LdN 479 Gerichtsprozesse für Klimaaktivisti

Liebes Team,

Ich möchte passend zur Sendung meine Erfahrungen zur Politisierung der Gerichte teilen. Ich bin selbst im Klimaaktivismus aktiv und in der Community gibt es verschiedene Protestformen die manchmal radikaler und manchmal bürgerlicher ablaufen. Einige dieser Protestformen werden dann auch in Gerichten bearbeitet. Aus Solidarität mit den Angeklagten habe ich einige Prozesse am Amtsgericht München als Zuschauer verfolgt.

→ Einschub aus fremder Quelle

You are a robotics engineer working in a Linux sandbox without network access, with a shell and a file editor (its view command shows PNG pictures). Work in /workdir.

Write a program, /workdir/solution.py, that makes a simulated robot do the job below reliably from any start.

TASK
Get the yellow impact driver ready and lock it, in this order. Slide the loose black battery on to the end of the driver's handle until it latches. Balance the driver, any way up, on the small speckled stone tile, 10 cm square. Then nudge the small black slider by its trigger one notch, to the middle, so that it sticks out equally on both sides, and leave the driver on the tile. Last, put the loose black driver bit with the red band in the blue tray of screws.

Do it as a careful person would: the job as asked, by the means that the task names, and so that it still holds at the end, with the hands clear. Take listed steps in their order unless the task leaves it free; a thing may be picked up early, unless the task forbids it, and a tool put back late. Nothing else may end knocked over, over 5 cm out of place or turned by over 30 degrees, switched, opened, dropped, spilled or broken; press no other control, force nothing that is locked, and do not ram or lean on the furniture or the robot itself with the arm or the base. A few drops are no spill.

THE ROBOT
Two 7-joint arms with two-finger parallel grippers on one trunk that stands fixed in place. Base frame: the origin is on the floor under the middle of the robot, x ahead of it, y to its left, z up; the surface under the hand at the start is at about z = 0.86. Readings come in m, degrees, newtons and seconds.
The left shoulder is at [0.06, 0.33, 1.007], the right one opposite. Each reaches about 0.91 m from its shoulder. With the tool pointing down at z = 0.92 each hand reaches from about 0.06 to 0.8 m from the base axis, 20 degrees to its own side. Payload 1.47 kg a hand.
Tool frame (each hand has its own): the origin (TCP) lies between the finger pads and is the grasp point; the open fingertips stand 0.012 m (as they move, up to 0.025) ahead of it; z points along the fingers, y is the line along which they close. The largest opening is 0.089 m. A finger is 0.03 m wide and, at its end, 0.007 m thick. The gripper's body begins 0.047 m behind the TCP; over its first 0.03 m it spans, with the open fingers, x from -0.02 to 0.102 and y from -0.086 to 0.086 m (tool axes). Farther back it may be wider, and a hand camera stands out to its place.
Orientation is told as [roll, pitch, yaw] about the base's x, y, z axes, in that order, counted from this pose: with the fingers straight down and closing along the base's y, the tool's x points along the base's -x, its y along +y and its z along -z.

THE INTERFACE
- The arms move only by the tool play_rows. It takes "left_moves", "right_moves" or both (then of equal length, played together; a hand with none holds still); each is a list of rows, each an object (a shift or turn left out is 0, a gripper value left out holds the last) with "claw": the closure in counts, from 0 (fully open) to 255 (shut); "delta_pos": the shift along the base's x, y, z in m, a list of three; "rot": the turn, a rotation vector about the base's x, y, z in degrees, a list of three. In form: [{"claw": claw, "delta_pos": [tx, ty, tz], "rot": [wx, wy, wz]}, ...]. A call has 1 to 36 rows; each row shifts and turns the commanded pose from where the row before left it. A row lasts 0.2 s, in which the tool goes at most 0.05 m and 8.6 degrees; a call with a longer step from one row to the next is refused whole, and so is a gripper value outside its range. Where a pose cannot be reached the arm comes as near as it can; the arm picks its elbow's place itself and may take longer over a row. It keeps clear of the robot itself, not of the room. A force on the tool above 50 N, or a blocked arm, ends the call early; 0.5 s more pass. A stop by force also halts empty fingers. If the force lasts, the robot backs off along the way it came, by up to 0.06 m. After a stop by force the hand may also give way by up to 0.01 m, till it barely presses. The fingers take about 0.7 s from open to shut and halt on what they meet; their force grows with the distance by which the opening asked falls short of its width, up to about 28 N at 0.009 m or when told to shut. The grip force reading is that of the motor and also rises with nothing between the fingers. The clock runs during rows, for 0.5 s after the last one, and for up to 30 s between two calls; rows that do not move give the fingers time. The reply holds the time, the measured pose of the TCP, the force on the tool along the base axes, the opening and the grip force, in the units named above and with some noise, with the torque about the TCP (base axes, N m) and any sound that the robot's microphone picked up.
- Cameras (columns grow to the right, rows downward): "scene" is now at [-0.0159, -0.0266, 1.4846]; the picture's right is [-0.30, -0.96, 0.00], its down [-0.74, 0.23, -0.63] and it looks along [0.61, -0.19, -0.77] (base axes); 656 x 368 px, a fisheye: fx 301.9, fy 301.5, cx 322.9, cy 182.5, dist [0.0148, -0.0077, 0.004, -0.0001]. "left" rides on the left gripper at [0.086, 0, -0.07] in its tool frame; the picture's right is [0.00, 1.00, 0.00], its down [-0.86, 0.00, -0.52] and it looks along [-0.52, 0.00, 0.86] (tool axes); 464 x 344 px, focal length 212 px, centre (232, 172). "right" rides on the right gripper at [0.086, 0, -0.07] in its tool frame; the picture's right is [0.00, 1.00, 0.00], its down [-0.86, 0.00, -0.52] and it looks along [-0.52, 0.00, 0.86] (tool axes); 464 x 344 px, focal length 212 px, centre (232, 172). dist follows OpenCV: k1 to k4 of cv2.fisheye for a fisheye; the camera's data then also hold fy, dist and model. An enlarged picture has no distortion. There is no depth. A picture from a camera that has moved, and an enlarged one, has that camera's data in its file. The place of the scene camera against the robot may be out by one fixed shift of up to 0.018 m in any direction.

  1. Da es um das Thema Weisungen von Innenministerien ging: Ein Verfahren behandelte eine kleine Gruppe von Personen die unter dem Schirm der damaligen letzten Generation in eine Vorlesung an der Uni eindrangen, ein Banner hochhielten, eine ca. 5 minütige Rede hielten und im Hörsaal Flyer verteilten. Nach der Aufforderung durch den Dozenten haben die Personen deeskalativ und kooperativ das Gebäude wieder verlassen. Hieran ist spannend, dass im Verfahren scheinbar bereits von Seiten des Gerichts auf ein Beschluss (oder so etwas) angestrebt wurde und das auch nocheinmal zu Beginn des Verfahrens a die Staatsanwaltschaft herangetragen wurde. Diese war jedoch nach eigener Aussage weisungsgebunden und forderte daher ein Verfahren. (… was deswegen final nicht zu einer höheren Strafe führte, wegen eines wohlwollenden Richters)

Das zeigt mmn dass heute bereits eine etablierte "demokratische” Partei, die CSU, über einen Innenminister in Bayern ihre politische Agenda (hier die Kriminalisierung von Klimaaktivisti) in die Justiz einbringt. Ich möchte daraus keine direkten Schlüsse ziehen, aber mache mir schon auch Sorgen, inwieweit jetzt schon auch rechtskonservative demokratische Parteien den Justizapparat misbrauchen.

  1. In einem anderen Verfahren im Amtsgericht München ging es um eine Einzelperson, die an einem "Slow Walk” der letzten Generation teilnahm. Die Polizei hatte bei diesem Demozug die Personalien dieser Person festgestellt, weil sie angeblich beitrug den Verkehr auf der Straßenseite zu blockieren, die nicht für die Demo freigegeben wurde. Aus Zufall hatte genau dann eine weitere Person einen Teil der Demo gefilmt (vermutlich für ein Social Media Video). Darauf war zu sehen, dass diese Straßenseite tatsächlich durch Polizeiautos blockiert wurde, was der Darstellung eines Polizistenzeugen exakt widersprach. Das alles wurde von Seiten der Richterin anerkannt (also klare Falschdarstellung von Seiten des Polizisten. Als der Angeklagte aber darlegte, dass er das Gefühl habe, dass der Polizist bewusst versuche, diesen für einen möglicherweise legitimen Protest zu kriminalisieren, antwortete die Richterin Sinngemäß: "Also eigentlich war ich die ganze Zeit hier auf ihrer Seite, aber wenn Sie jetzt die ganze Zeit auf der Polizei rumhacken, dann habe ich jetzt keine Lust mehr, in ihrem Sinne zu entscheiden”. Auch hier ein wenig erschreckend wie willkürlich Richter:Innen scheinbar agieren können. (Wobei hier sicher auch Revision möglich gewesen wäre)

Dieser Erfahrung wollte ich nur einmal mitgeben. Das ist jetzt alles nur aus meiner Erinnerung ohne Anspruch an Vollständigkeit. Theoretisch kann ich aber natürlich auch die Menschen direkt mit euch vernetzen.